The best belt brand depends on what you actually need it for. Anson Belt & Buckle and Kore Essentials lead the no-holes ratchet category, Hanks Belts makes the case for traditional full-grain leather, and B-Low the Belt covers statement fashion. Here are 10 brands worth knowing, matched to who each one is actually for.
Most belt roundups either chase logo-luxury (Hermès, Gucci, the usual names starting at $700) or dump you on a retailer's product page with no guidance. This list skips both. It focuses on the brands that actually built something, whether that's a ratchet mechanism, a modular buckle system, or a genuinely rugged piece of leather, and tells you plainly who each one suits.
How we picked these brands
- A real track record. Every brand here has an operating history, real products, and a verifiable homepage, not a dropship storefront reselling generic belts.
- An honest known-for. Each brand had to have one specific, checkable thing it's actually known for, a mechanism, a material, or a manufacturing claim, not vague marketing language.
- Materials transparency. Full-grain, top-grain, or synthetic, stated plainly rather than buried in fine print.
- A distinct best-for. No two brands on this list solve the exact same problem, so the list actually helps you choose instead of just ranking by prestige.
- Built on Shopify where we could confirm it.
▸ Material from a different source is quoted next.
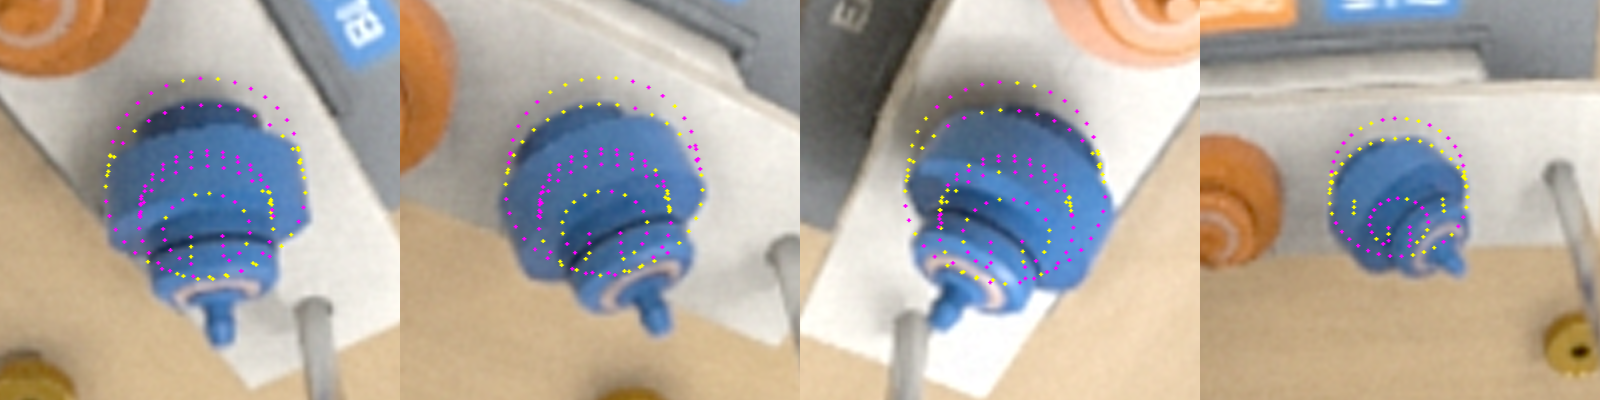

A useful signal that a brand is a real, currently operating DTC business.
At a glance
| Brand | Best for | Price | Known for |
|---|---|---|---|
| Anson Belt & Buckle | Swappable buckles, precise fit | Mid | Mix-and-match ratchet system |
| Mission Belt | Budget no-holes fit | Budget-mid | Shark Tank ratchet belt |
| Nexbelt | Golf, EDC, duty | Mid | Ratchet belts across 5+ lines |
| SlideBelts | No-holes + built-in tools | Mid | Original ratchet belt co. |
| GRIP6 | Interchangeable buckles | Mid | Modular webbing system |
| Kore Essentials | Concealed carry, tactical | Mid-premium | Originator of the ratcheting gun belt |
| Hanks Belts | Rugged traditional belt | Mid-premium | USA-made full-grain, 100-year warranty |
| Groove Life | Active/outdoor, quick on-off | Mid | Magnetic Snap-Tech buckle |
| B-Low the Belt | Statement fashion belt | Premium | LA-designed chain and wrap belts |
| Popov Leather | Small-batch handmade | Mid | No-stitch full-grain construction |
1. Anson Belt & Buckle
Anson Belt & Buckle built its name on a mix-and-match ratchet system, straps and buckles are sold separately, so you can restyle the same belt with a different buckle instead of buying a whole new one. The ratchet track lets you trim to your exact waist size anywhere from 16 to 50 inches, no holes involved.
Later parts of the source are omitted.